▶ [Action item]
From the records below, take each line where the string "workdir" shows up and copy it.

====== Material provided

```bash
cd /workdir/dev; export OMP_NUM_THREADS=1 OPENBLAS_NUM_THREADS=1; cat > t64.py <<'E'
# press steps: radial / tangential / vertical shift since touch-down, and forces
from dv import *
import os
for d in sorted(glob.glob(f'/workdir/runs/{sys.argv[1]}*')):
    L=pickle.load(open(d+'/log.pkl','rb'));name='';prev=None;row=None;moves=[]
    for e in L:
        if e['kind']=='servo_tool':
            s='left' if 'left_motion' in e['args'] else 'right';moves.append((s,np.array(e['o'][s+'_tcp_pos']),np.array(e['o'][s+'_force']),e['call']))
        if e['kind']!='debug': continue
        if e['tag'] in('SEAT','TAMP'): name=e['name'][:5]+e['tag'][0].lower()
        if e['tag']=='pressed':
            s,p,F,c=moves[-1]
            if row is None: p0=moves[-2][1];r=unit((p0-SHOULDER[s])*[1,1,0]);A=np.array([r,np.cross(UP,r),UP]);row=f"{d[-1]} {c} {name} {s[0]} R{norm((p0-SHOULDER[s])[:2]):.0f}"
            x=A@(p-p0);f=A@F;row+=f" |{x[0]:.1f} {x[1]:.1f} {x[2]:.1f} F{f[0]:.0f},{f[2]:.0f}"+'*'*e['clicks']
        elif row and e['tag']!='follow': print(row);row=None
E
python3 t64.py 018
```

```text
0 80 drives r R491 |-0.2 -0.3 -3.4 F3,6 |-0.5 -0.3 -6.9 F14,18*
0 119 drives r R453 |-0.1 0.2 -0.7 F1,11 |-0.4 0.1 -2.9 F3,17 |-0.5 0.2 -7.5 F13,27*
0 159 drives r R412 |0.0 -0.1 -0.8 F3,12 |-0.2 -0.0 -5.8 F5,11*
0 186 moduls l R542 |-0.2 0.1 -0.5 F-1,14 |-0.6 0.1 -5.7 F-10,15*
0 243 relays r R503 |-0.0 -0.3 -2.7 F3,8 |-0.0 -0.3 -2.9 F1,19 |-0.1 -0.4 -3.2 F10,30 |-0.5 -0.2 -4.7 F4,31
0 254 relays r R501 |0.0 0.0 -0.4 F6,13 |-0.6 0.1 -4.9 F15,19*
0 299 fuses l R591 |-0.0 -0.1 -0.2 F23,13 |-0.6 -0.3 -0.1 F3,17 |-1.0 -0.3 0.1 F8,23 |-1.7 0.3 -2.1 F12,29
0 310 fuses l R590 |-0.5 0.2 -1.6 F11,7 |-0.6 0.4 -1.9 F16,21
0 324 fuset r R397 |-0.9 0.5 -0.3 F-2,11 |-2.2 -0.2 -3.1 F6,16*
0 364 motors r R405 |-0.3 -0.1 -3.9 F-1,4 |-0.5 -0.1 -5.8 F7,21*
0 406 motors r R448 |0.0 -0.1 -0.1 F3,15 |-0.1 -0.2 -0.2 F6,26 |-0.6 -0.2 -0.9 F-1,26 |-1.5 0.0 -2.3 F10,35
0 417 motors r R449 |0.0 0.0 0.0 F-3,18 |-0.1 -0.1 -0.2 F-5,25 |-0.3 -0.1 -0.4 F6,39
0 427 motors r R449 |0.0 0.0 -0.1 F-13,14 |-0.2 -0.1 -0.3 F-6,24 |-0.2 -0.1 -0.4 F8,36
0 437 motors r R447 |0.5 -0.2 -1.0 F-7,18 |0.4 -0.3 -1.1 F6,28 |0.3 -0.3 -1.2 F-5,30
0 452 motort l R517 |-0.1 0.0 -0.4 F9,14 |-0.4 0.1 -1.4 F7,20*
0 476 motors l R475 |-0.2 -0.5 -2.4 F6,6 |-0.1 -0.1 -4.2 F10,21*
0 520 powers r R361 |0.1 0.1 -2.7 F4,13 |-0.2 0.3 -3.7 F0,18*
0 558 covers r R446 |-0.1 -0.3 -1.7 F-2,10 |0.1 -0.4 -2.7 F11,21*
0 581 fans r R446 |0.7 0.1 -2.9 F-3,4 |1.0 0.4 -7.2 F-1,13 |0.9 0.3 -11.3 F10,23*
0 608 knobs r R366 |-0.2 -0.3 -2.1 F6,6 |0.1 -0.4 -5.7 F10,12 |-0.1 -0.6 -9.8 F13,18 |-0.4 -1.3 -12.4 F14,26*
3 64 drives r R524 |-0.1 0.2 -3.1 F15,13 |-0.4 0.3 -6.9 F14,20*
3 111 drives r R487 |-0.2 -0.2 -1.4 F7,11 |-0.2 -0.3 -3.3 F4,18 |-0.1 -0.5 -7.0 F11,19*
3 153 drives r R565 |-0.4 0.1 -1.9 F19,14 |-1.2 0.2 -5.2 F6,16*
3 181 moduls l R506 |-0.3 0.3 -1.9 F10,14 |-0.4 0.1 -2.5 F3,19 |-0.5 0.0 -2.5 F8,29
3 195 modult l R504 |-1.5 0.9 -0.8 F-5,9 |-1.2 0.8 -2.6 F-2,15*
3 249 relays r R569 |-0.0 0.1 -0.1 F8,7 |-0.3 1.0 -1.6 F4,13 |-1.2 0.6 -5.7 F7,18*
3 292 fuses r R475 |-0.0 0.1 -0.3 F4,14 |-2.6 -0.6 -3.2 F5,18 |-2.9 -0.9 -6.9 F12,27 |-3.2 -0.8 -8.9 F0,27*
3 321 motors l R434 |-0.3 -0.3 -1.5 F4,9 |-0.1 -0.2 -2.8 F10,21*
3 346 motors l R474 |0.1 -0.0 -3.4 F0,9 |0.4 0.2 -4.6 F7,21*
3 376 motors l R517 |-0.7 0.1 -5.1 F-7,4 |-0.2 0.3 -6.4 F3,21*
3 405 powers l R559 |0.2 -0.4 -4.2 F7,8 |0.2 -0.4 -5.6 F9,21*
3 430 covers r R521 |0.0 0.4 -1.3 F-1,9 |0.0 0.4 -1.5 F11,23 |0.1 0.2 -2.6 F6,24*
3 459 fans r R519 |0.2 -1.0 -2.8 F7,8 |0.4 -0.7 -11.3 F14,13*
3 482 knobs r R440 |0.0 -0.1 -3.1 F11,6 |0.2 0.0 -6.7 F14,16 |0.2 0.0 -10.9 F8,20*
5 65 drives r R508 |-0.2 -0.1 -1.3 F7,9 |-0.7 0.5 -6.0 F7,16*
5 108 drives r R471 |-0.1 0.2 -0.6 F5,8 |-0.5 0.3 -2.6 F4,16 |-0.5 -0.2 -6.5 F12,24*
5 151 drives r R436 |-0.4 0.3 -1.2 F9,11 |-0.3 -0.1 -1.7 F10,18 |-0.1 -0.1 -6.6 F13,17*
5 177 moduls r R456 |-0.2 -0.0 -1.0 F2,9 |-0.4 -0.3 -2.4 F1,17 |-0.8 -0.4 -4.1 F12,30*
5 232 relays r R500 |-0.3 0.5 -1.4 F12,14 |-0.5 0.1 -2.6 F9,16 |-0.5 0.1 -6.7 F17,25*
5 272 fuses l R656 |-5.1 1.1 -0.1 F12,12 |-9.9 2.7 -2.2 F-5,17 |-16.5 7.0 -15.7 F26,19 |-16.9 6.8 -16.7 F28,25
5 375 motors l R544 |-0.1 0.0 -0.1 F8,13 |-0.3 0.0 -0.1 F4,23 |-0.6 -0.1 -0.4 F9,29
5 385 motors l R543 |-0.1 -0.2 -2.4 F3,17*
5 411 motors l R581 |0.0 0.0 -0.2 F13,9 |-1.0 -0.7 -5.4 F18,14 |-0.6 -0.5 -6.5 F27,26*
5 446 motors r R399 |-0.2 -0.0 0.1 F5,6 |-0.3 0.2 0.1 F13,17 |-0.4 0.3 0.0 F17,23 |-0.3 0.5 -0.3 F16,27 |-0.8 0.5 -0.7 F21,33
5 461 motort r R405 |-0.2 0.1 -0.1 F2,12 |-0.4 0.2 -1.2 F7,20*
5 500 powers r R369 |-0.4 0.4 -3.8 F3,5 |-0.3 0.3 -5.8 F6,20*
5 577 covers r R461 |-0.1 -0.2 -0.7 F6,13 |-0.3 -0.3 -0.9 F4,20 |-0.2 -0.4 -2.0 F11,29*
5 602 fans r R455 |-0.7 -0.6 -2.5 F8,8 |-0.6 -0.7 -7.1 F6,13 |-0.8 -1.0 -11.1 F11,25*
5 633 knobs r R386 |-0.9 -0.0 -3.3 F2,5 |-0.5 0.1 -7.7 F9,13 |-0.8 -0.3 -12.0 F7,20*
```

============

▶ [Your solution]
cd /workdir/dev; export OMP_NUM_THREADS=1 OPENBLAS_NUM_THREADS=1; cat > t64.py <<'E'
for d in sorted(glob.glob(f'/workdir/runs/{sys.argv[1]}*')):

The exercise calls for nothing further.